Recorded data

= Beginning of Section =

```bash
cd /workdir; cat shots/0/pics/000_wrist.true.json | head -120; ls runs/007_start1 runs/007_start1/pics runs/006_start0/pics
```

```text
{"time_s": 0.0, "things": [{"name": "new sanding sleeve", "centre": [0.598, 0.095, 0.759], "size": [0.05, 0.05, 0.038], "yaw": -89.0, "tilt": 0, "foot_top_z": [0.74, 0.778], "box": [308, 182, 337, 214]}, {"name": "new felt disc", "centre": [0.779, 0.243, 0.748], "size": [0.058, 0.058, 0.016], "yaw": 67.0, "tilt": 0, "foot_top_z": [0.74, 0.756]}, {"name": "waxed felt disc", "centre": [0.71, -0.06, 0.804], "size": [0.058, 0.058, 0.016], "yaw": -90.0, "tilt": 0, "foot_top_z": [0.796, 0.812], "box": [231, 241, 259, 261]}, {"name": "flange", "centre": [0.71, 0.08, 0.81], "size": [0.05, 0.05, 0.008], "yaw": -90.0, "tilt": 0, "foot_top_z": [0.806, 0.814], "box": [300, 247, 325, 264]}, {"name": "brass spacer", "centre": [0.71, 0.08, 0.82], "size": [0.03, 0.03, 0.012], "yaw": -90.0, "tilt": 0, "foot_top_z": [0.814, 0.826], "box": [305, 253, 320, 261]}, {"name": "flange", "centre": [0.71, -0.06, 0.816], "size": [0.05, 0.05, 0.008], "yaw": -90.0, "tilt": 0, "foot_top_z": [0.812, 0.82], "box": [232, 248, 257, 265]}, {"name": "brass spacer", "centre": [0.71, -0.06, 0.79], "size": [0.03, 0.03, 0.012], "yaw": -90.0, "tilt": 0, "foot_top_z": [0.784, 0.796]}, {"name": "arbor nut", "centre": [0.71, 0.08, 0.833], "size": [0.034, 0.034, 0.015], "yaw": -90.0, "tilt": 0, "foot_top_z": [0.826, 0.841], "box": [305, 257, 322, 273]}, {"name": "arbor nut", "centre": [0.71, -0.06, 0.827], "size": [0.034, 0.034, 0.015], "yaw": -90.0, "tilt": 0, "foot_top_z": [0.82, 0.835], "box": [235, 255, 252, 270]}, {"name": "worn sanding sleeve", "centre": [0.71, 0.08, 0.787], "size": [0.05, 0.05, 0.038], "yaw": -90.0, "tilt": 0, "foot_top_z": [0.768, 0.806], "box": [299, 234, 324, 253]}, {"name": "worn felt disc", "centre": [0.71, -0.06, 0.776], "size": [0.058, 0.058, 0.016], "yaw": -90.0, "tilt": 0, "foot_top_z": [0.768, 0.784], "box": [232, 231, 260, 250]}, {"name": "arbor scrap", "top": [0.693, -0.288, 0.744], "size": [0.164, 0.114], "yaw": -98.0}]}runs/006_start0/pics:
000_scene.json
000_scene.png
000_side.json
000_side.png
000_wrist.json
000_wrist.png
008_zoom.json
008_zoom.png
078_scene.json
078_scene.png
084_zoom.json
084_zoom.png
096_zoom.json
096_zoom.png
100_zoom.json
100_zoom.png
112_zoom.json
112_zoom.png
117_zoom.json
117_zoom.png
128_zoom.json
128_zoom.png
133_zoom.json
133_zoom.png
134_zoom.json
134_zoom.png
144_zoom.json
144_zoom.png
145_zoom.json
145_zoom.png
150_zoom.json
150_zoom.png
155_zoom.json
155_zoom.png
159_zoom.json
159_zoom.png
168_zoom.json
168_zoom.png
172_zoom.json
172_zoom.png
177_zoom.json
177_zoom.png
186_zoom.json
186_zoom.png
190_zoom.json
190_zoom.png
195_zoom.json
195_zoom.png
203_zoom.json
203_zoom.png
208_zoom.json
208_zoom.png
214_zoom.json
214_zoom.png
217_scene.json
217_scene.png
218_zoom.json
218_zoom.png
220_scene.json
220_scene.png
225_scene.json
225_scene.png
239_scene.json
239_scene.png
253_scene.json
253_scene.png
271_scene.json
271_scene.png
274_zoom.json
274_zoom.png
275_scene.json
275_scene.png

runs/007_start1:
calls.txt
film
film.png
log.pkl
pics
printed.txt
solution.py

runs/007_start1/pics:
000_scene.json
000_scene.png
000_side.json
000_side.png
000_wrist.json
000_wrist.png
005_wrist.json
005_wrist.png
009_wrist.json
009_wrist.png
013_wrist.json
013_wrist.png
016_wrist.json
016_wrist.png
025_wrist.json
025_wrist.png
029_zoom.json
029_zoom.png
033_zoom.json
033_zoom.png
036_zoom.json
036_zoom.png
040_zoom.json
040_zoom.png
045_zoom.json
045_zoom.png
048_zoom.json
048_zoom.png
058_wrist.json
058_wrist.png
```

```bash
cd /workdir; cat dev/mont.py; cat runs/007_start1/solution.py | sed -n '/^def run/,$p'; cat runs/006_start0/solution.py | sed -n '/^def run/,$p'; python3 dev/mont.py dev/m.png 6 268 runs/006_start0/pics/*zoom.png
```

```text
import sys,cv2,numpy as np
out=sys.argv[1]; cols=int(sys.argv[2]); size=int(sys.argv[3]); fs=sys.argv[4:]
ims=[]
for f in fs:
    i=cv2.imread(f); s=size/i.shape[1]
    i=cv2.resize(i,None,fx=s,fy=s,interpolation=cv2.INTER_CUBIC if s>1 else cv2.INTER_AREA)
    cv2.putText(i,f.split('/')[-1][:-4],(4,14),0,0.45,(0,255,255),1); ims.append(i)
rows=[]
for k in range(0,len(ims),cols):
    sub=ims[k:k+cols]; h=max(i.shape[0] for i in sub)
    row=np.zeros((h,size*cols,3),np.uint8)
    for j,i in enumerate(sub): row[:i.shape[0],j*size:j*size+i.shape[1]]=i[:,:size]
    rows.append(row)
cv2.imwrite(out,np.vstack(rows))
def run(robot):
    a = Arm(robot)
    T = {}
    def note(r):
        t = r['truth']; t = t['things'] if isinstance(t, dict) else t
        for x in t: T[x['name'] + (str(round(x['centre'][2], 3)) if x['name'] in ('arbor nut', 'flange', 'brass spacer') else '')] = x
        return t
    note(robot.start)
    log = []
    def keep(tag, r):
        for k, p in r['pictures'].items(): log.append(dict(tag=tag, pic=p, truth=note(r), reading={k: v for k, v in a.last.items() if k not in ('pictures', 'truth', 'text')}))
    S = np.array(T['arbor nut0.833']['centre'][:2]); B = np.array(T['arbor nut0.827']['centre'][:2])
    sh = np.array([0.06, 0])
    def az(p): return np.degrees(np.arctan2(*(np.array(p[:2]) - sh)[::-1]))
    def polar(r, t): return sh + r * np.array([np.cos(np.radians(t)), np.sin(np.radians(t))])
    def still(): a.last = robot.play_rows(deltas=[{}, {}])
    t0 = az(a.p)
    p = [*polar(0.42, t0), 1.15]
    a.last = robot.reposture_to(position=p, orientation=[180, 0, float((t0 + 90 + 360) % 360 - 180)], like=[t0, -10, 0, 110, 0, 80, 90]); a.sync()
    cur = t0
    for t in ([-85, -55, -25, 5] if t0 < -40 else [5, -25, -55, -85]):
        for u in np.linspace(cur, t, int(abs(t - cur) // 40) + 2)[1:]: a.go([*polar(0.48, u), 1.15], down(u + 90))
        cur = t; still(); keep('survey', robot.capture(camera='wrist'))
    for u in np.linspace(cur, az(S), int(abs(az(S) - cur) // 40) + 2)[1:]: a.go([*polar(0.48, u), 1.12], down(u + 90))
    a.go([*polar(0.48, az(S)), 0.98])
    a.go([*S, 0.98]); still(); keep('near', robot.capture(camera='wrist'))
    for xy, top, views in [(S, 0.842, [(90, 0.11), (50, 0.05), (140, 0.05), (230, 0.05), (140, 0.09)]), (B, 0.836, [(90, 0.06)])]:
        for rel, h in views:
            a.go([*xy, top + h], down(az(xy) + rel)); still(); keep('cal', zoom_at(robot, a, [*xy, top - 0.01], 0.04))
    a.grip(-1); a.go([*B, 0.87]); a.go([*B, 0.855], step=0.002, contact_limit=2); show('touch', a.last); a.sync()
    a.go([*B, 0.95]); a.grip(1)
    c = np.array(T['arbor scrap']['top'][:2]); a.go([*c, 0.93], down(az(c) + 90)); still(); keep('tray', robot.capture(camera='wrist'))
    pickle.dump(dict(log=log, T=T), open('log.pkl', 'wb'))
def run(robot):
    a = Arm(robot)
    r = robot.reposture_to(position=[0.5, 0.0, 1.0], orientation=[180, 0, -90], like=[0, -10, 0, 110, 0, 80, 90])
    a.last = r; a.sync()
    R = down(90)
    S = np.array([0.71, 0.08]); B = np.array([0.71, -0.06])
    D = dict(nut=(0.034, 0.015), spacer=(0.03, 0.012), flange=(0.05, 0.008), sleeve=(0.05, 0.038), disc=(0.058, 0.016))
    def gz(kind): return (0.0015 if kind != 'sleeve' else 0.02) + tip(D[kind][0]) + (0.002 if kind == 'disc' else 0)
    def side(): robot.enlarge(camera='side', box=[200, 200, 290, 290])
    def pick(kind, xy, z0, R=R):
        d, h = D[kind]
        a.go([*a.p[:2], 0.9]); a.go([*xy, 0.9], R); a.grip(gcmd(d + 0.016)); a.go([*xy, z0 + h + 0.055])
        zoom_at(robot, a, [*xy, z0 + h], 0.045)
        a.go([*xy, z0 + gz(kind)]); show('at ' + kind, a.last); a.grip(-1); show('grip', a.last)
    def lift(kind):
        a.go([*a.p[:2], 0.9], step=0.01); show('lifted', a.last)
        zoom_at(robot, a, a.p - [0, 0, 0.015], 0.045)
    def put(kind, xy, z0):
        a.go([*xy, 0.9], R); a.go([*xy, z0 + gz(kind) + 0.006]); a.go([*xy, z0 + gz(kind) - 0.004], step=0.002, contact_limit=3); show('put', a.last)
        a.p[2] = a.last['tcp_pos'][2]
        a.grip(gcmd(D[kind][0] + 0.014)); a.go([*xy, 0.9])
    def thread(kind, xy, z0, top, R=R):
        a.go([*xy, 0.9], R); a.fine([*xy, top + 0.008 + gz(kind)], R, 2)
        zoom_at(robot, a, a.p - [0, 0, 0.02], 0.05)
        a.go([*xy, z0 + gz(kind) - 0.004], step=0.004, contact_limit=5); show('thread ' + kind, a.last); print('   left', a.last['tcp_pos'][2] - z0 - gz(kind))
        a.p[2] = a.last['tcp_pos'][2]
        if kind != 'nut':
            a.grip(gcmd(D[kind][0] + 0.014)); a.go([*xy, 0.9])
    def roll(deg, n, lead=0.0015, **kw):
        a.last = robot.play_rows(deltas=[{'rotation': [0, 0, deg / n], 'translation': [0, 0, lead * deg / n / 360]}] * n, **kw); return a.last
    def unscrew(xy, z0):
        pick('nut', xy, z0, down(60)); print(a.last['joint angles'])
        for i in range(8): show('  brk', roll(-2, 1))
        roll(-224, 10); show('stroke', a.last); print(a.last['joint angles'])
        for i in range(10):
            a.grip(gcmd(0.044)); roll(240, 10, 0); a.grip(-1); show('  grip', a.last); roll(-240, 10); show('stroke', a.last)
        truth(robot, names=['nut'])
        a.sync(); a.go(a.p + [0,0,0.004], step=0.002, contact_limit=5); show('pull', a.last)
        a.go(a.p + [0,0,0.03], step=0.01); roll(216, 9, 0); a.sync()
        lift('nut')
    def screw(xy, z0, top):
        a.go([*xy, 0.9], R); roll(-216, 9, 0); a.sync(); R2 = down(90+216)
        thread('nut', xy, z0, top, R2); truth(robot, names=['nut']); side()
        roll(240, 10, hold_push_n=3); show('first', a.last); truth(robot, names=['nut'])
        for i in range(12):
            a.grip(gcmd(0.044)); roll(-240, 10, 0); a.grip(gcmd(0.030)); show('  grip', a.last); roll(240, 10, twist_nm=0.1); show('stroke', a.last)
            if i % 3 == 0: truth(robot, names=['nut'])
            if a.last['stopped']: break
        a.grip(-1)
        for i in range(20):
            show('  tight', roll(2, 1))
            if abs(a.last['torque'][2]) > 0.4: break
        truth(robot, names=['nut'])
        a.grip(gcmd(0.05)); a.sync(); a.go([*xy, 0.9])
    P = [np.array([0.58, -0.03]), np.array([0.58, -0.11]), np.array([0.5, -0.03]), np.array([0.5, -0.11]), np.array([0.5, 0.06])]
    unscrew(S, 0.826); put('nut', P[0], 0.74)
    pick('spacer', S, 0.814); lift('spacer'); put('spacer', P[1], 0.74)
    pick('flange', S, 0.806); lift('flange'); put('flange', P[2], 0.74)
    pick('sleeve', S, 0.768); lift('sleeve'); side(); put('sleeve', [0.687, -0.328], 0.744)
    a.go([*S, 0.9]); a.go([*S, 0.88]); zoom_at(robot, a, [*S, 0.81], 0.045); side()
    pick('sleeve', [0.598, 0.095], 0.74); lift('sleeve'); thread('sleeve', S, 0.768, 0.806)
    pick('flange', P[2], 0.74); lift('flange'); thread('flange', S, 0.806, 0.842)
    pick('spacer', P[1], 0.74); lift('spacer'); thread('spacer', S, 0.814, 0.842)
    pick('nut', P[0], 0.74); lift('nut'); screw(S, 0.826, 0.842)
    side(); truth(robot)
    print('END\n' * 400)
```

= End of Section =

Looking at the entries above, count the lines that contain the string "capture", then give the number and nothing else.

3